Similar content being viewed by others
Notes
Accordingly, one way of reading Darwin’s Origin is to see the point of chapter 1, “Variation under domestication”, being that artificial selection is a sufficient ultimate explanation of some kinds of speciation, and then that the argument in subsequent chapters is that natural selection provides an analogous ultimate explanation of species that are, to put it simply, not domesticated.

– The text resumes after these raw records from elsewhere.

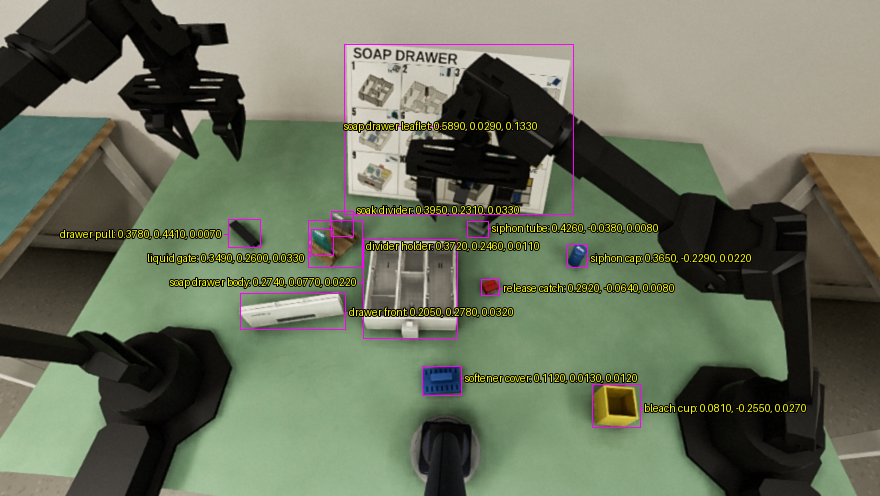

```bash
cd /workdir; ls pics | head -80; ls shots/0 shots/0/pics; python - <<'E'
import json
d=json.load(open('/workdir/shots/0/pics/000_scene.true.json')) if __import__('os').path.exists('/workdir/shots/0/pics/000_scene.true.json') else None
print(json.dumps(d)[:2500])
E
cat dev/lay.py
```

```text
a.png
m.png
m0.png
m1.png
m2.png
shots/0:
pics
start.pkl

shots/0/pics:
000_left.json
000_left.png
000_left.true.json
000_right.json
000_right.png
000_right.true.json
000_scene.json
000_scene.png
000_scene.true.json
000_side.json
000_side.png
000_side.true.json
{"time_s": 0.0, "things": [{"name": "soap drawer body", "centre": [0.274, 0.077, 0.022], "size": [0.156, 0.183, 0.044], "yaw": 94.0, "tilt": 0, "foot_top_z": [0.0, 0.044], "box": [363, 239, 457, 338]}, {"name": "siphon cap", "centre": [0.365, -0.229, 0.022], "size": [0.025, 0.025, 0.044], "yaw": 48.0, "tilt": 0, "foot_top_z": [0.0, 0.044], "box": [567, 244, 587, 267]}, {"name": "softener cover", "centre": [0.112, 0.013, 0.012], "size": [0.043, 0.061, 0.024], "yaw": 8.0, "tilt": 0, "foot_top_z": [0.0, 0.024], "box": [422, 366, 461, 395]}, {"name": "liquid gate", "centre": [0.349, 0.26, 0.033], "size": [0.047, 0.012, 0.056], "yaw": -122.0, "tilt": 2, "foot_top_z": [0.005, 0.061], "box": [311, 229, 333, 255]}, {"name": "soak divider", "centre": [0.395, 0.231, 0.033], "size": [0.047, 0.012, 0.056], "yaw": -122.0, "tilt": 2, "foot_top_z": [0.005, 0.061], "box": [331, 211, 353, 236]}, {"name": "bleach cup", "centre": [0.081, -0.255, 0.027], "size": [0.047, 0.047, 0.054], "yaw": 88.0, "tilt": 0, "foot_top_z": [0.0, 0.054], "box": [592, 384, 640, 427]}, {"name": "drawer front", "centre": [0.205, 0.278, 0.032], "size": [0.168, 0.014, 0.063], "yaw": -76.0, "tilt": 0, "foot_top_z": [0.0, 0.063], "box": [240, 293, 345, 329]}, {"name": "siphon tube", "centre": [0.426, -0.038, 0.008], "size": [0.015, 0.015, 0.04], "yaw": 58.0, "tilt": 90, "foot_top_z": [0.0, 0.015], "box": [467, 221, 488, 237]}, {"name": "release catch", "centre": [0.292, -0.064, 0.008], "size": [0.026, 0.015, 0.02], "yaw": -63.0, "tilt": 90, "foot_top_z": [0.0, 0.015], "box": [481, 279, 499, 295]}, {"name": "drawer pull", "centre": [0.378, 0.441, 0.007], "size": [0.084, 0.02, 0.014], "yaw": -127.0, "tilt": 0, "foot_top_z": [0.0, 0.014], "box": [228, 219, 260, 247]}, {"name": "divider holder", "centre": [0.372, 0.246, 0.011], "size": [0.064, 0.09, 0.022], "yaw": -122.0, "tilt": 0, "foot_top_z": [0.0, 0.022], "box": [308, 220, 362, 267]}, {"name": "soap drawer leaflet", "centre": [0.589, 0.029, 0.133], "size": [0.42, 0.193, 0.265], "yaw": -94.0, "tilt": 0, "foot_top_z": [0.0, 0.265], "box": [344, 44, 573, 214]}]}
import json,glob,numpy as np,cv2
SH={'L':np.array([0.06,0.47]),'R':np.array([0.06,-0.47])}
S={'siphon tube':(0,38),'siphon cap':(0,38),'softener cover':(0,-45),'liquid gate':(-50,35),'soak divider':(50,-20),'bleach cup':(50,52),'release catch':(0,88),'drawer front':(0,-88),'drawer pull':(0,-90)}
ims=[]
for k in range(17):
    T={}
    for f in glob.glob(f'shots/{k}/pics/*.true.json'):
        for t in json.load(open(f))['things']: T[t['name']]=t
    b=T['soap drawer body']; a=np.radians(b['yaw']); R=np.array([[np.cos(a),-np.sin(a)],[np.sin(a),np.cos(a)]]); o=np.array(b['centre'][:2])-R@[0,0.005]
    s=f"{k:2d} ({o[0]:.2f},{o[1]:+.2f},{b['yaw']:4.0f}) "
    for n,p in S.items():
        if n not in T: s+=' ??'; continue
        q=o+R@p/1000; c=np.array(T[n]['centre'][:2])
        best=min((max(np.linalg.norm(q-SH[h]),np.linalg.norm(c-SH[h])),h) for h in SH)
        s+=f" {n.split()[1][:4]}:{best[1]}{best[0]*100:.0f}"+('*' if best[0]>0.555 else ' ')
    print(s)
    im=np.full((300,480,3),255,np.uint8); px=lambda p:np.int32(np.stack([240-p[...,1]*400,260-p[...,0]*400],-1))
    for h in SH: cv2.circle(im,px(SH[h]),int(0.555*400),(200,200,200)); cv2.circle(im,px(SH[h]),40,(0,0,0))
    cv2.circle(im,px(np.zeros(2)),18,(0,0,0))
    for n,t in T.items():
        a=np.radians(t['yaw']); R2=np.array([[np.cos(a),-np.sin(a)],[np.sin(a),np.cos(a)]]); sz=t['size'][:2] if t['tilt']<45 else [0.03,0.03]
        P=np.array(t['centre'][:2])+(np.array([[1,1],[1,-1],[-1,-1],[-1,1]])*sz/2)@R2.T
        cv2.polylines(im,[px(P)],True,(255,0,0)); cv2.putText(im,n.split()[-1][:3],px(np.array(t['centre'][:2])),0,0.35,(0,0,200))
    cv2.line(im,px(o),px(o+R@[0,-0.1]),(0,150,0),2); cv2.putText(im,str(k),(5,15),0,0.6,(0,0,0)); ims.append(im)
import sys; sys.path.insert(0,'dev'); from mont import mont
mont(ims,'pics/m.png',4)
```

There is also an important caveat to the claim that, generally, true ultimate explanations do not entail the truth of any particular proximate explanations. For, if some particular pattern of adaptive behaviour did occur in the history of some organism, then it does follow, in a trivial sense, that the organism either has, or at least had, some psychological (or some other kind of proximate) mechanism that has (or had) the function of being able to cause the relevant pattern of behaviour. But it does not follow from this that there is a psychological (or proximate) mechanism the only function of which is to produce the relevant behaviour, since many different psychological mechanisms can satisfy such a functional description. For, again, it is a truism that, if an organism is able to produce a pattern of behaviour B, then some part of it has the function of being able to produce B. Call whatever has this function trait T. Now, note the language used to talk about T does not indicate whether or not T has any other functions. So T could of course be a psychological module, in which case its only significant function may be to produce behaviour B and it is also true that the possession of T is relatively innate and non-malleable. But T could also be information that was acquired from one-off peer learning, in which case its only function may be to produce B, and yet in this case the possession of T is extremely context dependent. What’s more, T could also be a domain-general psychological faculty, or even a system of faculties. In this case the total functional description of T would include the ability to cause B along with a host of other causal functions; indeed, this list might be infinitely long for a sufficiently complex system. These three different (types of) psychological mechanisms—a module, contextually-acquired information, and domain-general faculties or systems—can all be said to have the function being able to produce B. For this reason, it would be a mistake to infer that any specific proximate conclusions follow from the trivial fact that, if behaviour B was produced by an organism, some part of the organism has the functional ability to cause B.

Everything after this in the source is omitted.